In Sweden, industry accounts for almost one third of its greenhouse gas (GHG) emissions. The same holds true on a global level, with industry emissions at 30 percent.

Achieving net-zero emissions by 2050 – as outlined in the Paris Agreement – will thus require the decarbonization of industry. And technologically speaking, it is absolutely possible. Carbon capture and storage, electrified industrial processes, biomass, hydrogen and synthetic fuels from renewable electricity – all are possible today and, taken together, would mitigate all emissions.

But beyond the technological, barriers remain. Some sectors are more difficult to decarbonize than others, and major technological developments need to take place as part of the process of scaling technologies. Engineers will have to re-think numerous industrial processes, figuring out how renewable fuels, or renewable electricity, can be used instead of fossil fuels. On the whole, however, decarbonizing heavy industry is feasible – and necessary to meet climate goals.

To finance decarbonization, risks and costs must be shared

In absolute numbers globally, the costs associated with decarbonizing industry and heavy traffic are staggering. But the amount of needed investments would have only a small impact on the overall economy, with cost estimates in the range of 0.5% to 1% of global GDP.

However, for the individual company looking to decarbonize, production costs may actually double. Passing these costs on to buyers can look very challenging, especially for sectors exposed to international competition and markets. When companies do not clearly see how they can charge their customers for the costs of decarbonization, they will not make the needed investments – even if the additional cost on final products at the end of the supply chain is small.

Aerial top-down view of large silos containing materials at a cement factory.
Decarbonizing cement production is technologically feasible – but comes at a cost. Photo: Getty / Michael Milner

The key nut to crack, then, is how to distribute that cost and how to share the risk among the private and the public sectors. Research that is ongoing at the Stockholm Sustainable Finance Centre indicates that actors in the financial sector are very willing to take concrete steps towards supporting sustainable finance. For example, green bonds always find investors, and investors actually demand more than what is available.
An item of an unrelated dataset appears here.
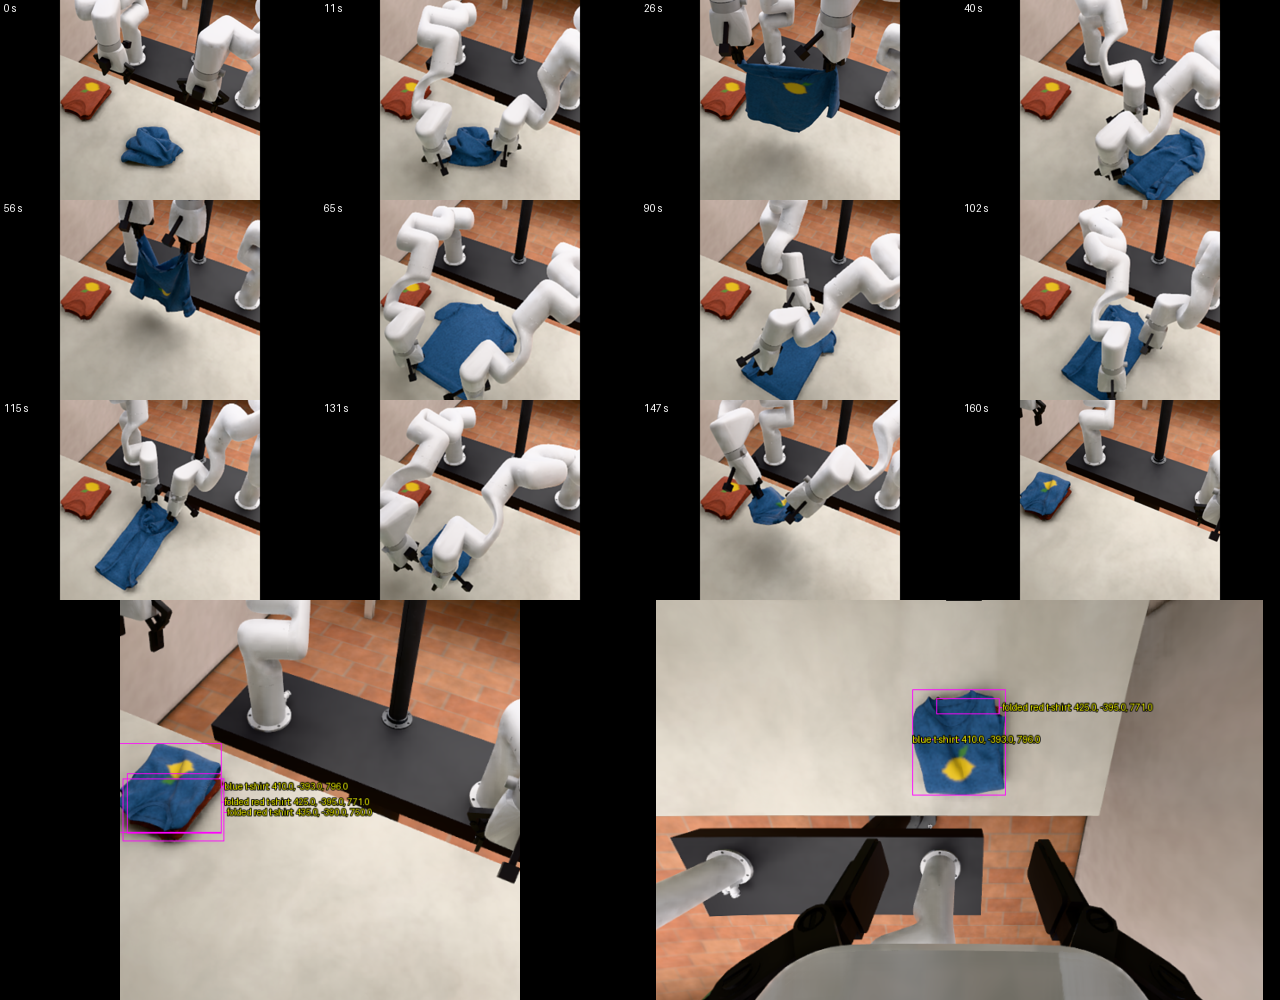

The problem is that these actors continue to assess risks and rewards in traditional ways. Long-term climate risks are not factored in unless policies are in sight to raising carbon prices or banning fossil fuels. Also, innovative solutions that have not yet been developed at scale are assessed as inherently riskier. The result: Investors cannot move ahead at the necessary pace.

How governments can accelerate decarbonization

In other words, governments need to provide incentives for companies to decarbonize, and decarbonize quickly. Sufficiently high carbon taxes that covered most regions and sectors would change the competitive landscape, not only creating an incentive to invest in decarbonization but also ensuring low-carbon technologies are not at a price disadvantage. But carbon prices are currently not strong enough or widespread enough to speed up the decarbonization process, and the outlook for stronger international momentum is dim.

With no higher carbon price in sight, any company that wants to decarbonize has to invest large amounts of capital over a very long time, while still being exposed to international competition. While the state already plays a role in helping during the early phases of technological development, it is in the later phases of demonstration and deployment that investment costs become significant. Governments may therefore need to start playing a bigger role in providing financing to companies that are ready to pilot and demonstrate carbon-neutral solutions.

This would be an expansion of industry policy already natural to many countries. In Sweden, for example, the state already plays a role in many industrial sectors; it is also working with companies and researchers (including SEI) in the so-called Hybrit project to develop and implement a novel process for fossil-fuel-free steel production. The hope is that this partnership – and others – can incentivize change.

Iron ore pellets + hydrogen = sponge iron + water
Figure 1. Basic structure of iron reduction based on hydrogen. Image: HYBRIT (adapted)

Steel is only one sector, and Sweden only one country. But such partnerships are possible in the many other countries where governments own mines or infrastructure or electricity grids. In all those areas, it is inevitable that the state is part of the process of decarbonization. Governments could aid this process further by guaranteeing markets. Setting rules for public procurement that require low-carbon cement or low-carbon steel in publicly funded infrastructure is one example of how governments could help to guarantee future demand.

Thinking out of the box to create new partnerships

Of course, we should not only look to the state to create conditions favourable to the decarbonization of industry. Private sector players can also do their part: If a large player like IKEA committed to buying low-carbon steel, that would be a powerful signal.

Under textbook conditions, of course, it would be enough to rely on markets to set the pace for progress. The private sector tends to move fast as soon as the economic incentive is there. But it has limited room to experiment with solutions that are more expensive than the standard one.

As long as global carbon prices remain low, relying on market forces alone is not sufficient. Emissions have to be reduced quickly to meet climate goals, and while no-one wants to undermine the benefits of liberal markets, research indicates that the state has to play an active role in decarbonizing industry.